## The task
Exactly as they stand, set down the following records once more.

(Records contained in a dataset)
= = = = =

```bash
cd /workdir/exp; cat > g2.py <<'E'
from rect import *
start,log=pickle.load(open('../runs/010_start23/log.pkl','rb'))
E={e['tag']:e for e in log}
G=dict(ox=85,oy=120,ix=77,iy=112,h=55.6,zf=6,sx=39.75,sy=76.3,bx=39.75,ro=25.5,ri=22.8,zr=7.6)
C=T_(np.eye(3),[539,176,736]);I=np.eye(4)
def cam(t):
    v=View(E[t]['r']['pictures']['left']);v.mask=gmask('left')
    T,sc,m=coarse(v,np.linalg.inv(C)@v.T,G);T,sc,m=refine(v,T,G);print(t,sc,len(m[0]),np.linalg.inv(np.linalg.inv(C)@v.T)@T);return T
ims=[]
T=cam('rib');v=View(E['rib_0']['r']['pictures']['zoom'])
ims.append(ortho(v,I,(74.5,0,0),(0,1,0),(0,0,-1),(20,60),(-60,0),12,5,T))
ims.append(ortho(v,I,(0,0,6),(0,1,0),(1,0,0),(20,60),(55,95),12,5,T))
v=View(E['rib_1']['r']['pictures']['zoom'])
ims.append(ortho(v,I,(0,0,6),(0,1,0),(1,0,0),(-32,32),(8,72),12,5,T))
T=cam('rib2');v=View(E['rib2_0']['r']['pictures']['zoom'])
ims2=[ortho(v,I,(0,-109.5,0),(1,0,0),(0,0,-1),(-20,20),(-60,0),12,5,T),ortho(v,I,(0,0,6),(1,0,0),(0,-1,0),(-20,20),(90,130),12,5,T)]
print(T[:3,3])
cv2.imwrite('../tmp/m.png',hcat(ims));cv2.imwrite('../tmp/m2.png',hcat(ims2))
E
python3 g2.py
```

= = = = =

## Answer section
```bash
cd /workdir/exp; cat > g2.py <<'E'
from rect import *
start,log=pickle.load(open('../runs/010_start23/log.pkl','rb'))
E={e['tag']:e for e in log}
G=dict(ox=85,oy=120,ix=77,iy=112,h=55.6,zf=6,sx=39.75,sy=76.3,bx=39.75,ro=25.5,ri=22.8,zr=7.6)
C=T_(np.eye(3),[539,176,736]);I=np.eye(4)
def cam(t):
    v=View(E[t]['r']['pictures']['left']);v.mask=gmask('left')
    T,sc,m=coarse(v,np.linalg.inv(C)@v.T,G);T,sc,m=refine(v,T,G);print(t,sc,len(m[0]),np.linalg.inv(np.linalg.inv(C)@v.T)@T);return T
ims=[]
T=cam('rib');v=View(E['rib_0']['r']['pictures']['zoom'])
ims.append(ortho(v,I,(74.5,0,0),(0,1,0),(0,0,-1),(20,60),(-60,0),12,5,T))
ims.append(ortho(v,I,(0,0,6),(0,1,0),(1,0,0),(20,60),(55,95),12,5,T))
v=View(E['rib_1']['r']['pictures']['zoom'])
ims.append(ortho(v,I,(0,0,6),(0,1,0),(1,0,0),(-32,32),(8,72),12,5,T))
T=cam('rib2');v=View(E['rib2_0']['r']['pictures']['zoom'])
ims2=[ortho(v,I,(0,-109.5,0),(1,0,0),(0,0,-1),(-20,20),(-60,0),12,5,T),ortho(v,I,(0,0,6),(1,0,0),(0,-1,0),(-20,20),(90,130),12,5,T)]
print(T[:3,3])
cv2.imwrite('../tmp/m.png',hcat(ims));cv2.imwrite('../tmp/m2.png',hcat(ims2))
E
python3 g2.py
```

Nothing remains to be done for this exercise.